TITLE: The Ends of Anger
By Neill Jeffrey


In predawn darkness in medieval Sweden, a man wrestles furiously with a sturdy sapling, pitting the power of his rage against the young tree as he acts out his anger at the violation of his beloved daughter’s innocence. He is possessed by the knowledge that she has been raped and murdered by his three guests. He bends the sapling and finally breaks it with the violence of his wrath. This image of anger is from Ingmar Bergman’s film “Virgin Spring,” made in 1959. The father’s demonstrated fury would be as far as a Christian could go, if he truly believed that vengeance is the Lord’s, but in Bergman’s powerful movie the father dons his leather slaughtering garb and avenges his daughter’s death. That might seem fitting in a tribal justice way, but that is not the Christian way, exemplified for us in the suffering of our Savior. “Forgive them, Father.”

The emotion of anger is natural, though it was once considered to be one of the seven deadly sins. What matters is the effect of our anger, and to what end we use it. My focus here is not on those who indulge themselves all the anger they can manage (and more), but on how Christians might view their own anger.

William Blake’s poem, “A Poison Tree,” distinguishes between anger toward friend and foe:

“I was angry with my friend,
I told him of my wrath, my wrath did end.”

On the other hand, the narrator keeps his anger toward his foe to himself. His wrath grows a poisonous apple that the enemy covets, steals and eats. The poem reflects opposite ways of handling anger; with honesty toward the friend, and with deceit toward the foe. Marriage counselors advise couples to communicate their anger, to keep the air clear and resolve issues. Frustration and misunderstanding need not ripen into poisonous apples of wrath.
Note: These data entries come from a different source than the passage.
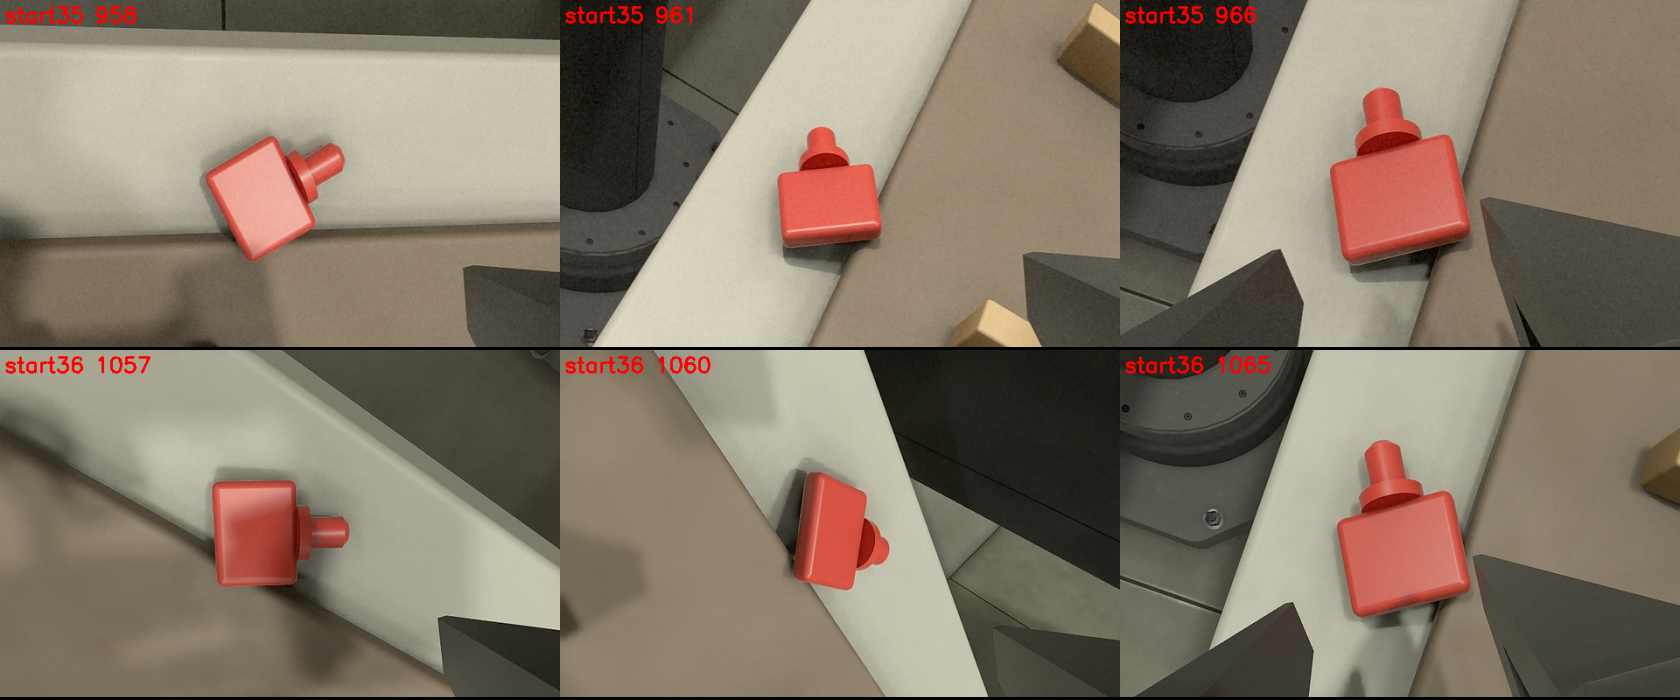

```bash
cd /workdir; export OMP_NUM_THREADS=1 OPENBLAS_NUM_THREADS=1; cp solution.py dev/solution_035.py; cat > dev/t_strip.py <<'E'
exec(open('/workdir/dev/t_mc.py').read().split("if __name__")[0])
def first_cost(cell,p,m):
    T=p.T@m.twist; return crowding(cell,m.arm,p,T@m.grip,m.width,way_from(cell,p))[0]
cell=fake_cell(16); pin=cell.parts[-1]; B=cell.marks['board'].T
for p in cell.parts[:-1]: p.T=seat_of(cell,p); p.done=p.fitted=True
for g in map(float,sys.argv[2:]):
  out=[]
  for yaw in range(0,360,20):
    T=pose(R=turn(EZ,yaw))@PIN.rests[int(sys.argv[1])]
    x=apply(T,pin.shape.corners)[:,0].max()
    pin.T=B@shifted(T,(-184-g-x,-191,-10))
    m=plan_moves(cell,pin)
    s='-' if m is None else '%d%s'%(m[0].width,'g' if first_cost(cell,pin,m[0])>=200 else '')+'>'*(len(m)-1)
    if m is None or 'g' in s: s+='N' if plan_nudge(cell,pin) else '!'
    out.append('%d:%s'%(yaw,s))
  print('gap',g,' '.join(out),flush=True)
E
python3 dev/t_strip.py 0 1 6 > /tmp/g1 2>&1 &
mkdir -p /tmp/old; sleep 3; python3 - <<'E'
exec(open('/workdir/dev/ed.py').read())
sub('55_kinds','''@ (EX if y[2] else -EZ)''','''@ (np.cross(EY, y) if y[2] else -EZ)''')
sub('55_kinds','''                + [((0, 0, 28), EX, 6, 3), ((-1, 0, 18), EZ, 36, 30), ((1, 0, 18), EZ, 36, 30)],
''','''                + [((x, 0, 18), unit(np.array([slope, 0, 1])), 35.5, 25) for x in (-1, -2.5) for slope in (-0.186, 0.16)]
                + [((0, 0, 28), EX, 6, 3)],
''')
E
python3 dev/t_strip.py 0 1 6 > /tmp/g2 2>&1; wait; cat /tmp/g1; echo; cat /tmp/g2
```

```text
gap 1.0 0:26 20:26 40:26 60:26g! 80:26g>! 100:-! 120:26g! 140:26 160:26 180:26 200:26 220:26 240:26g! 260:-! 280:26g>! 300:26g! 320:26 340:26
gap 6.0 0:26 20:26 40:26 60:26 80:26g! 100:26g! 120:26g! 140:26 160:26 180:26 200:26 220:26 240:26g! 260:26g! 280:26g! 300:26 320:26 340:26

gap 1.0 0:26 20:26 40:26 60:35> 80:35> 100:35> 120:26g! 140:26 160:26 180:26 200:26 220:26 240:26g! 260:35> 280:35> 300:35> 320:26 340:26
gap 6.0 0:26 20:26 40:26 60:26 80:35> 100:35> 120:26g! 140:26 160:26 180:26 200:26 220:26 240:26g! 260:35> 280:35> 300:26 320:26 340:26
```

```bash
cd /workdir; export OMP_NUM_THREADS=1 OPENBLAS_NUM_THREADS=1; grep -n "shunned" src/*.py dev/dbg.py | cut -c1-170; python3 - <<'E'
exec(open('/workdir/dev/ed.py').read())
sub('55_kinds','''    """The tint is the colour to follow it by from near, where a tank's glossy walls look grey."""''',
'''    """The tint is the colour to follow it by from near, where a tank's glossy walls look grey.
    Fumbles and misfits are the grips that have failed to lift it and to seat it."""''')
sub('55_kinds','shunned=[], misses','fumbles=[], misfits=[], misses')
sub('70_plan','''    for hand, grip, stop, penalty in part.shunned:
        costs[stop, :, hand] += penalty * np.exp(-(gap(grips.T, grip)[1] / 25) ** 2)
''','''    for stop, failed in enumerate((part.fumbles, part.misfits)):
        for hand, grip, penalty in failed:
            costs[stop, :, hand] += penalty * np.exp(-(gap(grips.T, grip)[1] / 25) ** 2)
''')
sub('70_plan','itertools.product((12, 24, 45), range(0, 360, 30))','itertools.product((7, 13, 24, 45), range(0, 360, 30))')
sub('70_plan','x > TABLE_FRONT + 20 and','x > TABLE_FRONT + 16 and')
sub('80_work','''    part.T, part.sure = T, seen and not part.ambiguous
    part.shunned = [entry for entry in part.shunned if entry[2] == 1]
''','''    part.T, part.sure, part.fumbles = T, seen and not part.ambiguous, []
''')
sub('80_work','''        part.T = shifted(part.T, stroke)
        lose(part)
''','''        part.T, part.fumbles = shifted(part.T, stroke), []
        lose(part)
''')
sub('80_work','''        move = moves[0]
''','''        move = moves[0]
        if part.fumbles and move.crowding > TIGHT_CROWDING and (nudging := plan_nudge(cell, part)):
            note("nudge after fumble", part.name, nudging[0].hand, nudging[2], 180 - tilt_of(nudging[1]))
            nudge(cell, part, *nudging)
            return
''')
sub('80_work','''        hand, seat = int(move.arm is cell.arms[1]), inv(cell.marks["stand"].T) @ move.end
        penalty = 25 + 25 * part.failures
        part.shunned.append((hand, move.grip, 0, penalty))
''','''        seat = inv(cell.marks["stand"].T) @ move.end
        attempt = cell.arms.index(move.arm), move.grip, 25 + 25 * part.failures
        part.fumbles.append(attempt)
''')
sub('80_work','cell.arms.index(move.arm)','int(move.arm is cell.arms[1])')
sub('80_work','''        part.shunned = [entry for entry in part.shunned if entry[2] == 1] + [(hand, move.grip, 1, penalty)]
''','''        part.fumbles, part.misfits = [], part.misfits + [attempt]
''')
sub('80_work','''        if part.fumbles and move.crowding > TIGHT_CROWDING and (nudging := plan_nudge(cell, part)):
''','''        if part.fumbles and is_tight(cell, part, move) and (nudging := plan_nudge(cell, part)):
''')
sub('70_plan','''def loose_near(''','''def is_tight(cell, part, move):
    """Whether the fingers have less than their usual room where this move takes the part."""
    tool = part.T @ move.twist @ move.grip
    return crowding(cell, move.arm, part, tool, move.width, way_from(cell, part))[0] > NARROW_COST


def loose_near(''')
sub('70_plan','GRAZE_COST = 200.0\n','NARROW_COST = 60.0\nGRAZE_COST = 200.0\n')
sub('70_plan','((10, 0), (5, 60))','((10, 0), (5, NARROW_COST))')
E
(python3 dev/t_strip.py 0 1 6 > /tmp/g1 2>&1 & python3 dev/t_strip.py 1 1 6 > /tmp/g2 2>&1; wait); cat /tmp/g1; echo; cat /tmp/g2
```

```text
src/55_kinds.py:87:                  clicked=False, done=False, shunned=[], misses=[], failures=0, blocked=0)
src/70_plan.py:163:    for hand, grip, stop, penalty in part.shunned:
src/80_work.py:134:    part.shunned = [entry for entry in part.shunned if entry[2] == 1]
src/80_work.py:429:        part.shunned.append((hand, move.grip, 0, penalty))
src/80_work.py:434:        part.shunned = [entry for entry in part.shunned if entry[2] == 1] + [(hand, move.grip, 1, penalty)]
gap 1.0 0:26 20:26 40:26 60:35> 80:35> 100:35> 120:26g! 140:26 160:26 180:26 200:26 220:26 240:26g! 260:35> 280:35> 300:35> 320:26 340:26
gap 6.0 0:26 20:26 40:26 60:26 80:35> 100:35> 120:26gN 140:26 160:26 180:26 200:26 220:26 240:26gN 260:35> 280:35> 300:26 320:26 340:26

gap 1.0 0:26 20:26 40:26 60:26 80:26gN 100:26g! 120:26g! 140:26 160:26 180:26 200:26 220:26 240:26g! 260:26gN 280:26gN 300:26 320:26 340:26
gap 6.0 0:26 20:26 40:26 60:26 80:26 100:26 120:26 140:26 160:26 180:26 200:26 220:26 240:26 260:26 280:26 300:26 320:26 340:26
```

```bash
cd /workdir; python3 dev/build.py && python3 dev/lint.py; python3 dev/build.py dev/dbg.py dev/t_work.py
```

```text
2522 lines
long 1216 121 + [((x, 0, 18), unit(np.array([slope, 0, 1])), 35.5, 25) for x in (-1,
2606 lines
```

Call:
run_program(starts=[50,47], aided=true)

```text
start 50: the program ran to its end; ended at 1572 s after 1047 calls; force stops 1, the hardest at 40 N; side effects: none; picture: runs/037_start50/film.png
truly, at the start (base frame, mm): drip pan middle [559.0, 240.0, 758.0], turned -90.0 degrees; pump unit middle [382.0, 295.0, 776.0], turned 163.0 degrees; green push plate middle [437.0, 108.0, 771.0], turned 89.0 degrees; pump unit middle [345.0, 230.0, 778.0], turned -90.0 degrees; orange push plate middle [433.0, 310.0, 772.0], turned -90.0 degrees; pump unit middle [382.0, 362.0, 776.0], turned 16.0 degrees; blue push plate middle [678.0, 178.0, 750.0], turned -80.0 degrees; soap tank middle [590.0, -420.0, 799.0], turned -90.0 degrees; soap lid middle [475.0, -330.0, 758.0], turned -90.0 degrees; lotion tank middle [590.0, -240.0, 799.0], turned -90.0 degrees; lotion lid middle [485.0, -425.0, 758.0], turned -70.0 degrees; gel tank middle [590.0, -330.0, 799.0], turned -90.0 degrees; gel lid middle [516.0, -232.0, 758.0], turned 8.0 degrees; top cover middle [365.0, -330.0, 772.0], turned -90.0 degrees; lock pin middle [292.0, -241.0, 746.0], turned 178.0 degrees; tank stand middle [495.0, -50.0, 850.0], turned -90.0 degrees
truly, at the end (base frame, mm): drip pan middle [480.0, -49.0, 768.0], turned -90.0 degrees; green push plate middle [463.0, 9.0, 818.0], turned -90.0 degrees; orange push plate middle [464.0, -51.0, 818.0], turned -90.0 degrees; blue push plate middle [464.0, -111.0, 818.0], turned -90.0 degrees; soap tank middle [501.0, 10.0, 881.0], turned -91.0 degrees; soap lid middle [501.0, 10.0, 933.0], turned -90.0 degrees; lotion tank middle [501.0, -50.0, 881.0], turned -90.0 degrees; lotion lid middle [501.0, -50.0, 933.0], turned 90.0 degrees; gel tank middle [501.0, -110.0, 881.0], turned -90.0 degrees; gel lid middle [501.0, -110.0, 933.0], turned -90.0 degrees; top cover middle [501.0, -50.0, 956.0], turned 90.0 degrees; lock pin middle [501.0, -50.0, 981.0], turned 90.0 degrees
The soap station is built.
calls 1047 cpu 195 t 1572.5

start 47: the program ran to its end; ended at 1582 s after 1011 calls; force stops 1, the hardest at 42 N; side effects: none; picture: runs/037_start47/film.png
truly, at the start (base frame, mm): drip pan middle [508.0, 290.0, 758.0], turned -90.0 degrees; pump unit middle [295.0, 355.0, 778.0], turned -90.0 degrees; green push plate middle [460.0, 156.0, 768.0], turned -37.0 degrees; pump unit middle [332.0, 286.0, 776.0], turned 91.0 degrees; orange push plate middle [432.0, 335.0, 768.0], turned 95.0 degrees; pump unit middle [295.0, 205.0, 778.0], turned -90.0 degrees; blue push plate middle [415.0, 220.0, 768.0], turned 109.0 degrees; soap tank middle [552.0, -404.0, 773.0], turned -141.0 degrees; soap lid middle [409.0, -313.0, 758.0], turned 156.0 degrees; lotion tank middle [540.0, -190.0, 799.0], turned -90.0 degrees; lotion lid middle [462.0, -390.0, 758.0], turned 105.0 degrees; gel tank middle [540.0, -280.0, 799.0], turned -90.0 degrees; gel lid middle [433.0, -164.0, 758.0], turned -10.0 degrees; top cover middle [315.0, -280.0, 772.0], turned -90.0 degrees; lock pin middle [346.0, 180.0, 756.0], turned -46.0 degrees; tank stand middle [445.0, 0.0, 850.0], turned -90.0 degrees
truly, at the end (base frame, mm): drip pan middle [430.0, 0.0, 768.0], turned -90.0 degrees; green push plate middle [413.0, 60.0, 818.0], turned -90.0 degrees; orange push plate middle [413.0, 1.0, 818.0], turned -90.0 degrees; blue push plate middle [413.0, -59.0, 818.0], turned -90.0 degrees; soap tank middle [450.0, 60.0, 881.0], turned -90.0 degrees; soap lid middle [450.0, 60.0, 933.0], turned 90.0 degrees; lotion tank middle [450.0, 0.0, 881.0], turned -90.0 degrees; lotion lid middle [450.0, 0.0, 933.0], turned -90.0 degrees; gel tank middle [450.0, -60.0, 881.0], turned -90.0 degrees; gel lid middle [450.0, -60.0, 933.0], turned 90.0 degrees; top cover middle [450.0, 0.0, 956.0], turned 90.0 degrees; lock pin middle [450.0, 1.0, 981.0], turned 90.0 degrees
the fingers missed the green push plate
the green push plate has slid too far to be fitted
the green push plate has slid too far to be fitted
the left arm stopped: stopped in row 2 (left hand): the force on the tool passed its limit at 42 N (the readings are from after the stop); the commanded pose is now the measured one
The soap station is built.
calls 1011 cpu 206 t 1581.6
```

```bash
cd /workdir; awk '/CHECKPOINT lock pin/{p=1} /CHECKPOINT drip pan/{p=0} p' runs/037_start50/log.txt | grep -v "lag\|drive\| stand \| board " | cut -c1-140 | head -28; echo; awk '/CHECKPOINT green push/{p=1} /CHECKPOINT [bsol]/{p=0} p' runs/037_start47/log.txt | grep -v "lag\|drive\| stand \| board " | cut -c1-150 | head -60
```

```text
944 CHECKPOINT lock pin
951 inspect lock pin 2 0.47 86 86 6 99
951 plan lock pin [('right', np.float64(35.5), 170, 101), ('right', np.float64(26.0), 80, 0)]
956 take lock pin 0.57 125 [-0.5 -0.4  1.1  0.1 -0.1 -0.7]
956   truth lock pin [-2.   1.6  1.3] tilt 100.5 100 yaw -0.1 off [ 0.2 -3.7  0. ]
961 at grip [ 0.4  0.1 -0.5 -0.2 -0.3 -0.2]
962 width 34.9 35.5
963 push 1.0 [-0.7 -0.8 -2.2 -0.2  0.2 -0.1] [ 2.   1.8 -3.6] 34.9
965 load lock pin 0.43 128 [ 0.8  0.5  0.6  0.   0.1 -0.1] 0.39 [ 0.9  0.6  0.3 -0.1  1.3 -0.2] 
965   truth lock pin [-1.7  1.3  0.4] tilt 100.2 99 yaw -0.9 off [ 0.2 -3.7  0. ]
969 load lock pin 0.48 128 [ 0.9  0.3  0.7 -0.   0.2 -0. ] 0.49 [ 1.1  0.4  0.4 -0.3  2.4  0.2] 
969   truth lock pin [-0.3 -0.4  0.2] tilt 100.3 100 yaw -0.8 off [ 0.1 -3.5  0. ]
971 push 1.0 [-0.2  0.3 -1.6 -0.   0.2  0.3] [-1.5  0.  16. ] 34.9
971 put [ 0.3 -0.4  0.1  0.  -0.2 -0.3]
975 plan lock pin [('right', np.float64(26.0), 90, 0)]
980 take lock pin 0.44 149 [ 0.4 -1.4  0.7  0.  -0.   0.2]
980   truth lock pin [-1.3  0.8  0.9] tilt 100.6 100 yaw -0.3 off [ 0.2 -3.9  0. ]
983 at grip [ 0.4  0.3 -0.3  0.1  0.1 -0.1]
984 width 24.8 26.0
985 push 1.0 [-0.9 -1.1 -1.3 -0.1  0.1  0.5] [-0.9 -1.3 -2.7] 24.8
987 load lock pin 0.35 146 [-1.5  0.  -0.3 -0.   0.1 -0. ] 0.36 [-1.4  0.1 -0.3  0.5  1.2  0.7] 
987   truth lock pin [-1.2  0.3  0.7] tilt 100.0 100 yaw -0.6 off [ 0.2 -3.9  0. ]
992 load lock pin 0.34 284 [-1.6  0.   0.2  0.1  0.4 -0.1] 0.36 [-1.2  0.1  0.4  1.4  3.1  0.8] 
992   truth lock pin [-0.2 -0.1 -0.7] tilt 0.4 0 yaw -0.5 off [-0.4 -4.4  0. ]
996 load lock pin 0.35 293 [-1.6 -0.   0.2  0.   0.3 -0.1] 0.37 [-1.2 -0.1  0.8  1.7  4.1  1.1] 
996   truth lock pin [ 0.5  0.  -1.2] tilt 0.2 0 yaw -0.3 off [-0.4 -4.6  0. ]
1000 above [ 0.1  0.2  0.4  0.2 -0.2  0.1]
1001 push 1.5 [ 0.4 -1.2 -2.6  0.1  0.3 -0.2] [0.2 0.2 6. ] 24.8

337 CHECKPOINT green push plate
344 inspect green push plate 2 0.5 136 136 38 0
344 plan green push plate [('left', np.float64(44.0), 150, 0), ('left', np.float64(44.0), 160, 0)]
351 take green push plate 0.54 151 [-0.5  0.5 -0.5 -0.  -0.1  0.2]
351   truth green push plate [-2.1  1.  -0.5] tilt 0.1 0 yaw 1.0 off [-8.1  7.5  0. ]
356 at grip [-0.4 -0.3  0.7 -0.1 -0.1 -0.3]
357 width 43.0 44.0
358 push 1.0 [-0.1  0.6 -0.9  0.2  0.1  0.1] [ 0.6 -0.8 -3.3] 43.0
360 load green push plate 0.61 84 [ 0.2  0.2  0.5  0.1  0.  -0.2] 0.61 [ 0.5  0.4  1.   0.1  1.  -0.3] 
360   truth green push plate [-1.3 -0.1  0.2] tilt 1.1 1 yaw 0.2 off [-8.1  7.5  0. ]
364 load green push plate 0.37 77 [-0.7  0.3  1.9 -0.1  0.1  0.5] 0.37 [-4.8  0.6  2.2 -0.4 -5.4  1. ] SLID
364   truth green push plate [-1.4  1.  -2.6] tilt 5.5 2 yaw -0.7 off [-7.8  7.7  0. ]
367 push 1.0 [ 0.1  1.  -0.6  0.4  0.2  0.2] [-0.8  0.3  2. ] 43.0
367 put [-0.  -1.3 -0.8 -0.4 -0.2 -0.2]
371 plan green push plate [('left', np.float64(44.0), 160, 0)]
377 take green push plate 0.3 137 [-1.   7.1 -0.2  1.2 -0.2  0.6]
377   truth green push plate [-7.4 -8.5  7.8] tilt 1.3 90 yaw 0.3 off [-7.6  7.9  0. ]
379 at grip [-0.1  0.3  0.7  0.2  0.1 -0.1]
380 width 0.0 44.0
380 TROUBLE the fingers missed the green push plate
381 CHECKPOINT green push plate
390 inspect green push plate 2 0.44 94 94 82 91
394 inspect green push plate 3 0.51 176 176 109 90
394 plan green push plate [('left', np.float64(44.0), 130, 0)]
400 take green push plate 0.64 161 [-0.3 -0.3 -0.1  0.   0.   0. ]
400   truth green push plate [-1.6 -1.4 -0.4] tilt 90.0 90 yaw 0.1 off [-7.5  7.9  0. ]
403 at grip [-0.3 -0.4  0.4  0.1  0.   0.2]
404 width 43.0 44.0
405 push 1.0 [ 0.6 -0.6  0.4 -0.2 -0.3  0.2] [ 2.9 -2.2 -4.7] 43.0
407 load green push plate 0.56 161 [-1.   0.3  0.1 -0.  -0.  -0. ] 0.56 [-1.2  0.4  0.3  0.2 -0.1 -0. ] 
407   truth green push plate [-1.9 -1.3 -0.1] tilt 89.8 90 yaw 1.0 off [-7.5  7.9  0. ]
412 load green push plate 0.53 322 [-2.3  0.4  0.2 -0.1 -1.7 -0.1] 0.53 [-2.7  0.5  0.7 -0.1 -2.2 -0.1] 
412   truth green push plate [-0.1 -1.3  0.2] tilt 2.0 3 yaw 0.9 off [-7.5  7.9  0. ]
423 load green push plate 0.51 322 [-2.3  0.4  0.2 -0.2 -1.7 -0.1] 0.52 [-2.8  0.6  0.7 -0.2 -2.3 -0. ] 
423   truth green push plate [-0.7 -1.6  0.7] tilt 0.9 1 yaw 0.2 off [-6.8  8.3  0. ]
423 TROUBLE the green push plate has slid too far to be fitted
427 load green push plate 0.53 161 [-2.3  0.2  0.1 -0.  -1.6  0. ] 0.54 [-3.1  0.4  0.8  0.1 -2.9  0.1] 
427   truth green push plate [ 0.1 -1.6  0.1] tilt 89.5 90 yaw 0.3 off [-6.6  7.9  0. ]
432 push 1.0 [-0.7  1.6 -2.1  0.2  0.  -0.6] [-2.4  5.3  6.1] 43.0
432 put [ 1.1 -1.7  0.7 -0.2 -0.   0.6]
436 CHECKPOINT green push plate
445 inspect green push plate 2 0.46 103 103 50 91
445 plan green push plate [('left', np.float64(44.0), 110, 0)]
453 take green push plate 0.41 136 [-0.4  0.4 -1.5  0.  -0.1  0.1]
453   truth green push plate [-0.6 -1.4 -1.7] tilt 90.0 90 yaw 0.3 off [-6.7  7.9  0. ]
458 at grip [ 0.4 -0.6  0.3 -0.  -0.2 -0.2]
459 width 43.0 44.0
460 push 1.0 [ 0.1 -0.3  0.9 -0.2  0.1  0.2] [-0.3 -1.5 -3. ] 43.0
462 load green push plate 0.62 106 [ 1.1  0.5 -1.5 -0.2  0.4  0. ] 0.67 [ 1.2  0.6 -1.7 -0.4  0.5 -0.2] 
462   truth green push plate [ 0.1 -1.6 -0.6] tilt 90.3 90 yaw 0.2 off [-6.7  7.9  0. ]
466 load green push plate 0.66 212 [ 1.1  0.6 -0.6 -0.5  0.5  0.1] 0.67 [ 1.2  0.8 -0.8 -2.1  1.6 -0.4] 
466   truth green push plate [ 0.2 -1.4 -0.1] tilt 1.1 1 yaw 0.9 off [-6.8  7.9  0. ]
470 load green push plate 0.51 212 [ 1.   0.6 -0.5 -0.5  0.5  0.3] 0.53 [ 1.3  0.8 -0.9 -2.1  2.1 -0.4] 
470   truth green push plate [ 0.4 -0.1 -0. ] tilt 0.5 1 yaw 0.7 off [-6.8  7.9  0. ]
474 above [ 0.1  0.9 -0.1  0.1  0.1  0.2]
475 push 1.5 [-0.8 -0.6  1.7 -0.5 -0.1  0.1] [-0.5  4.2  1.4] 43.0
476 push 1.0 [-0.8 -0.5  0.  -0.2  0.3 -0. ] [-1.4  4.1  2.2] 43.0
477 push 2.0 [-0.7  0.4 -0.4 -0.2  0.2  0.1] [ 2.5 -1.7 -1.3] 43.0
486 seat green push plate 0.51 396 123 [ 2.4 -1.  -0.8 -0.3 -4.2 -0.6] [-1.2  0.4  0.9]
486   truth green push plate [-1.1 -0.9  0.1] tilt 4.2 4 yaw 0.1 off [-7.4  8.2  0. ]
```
Anger should not lead us to take an eye for an eye. As Christians, we have a commandment and a commitment to love that supersedes our angry urges. We must be long-tempered to stand back from our own emotions, but if we do not embrace the egotism of our anger, the love of our Lord can free us from it.

Anger can be can be righteous, as when Moses returned from the mountain and was outraged by his people’s corruption. Anger can also seem justified, but futile, as in response to our child being harmed by another’s unprovoked attack. If the attacker is a child, who can we blame, in our burning anger? The aggressive child? The unobservant supervisor? The other child’s irresponsible parents? To what end does it make any sense to be angry, in such cases? Break a tree.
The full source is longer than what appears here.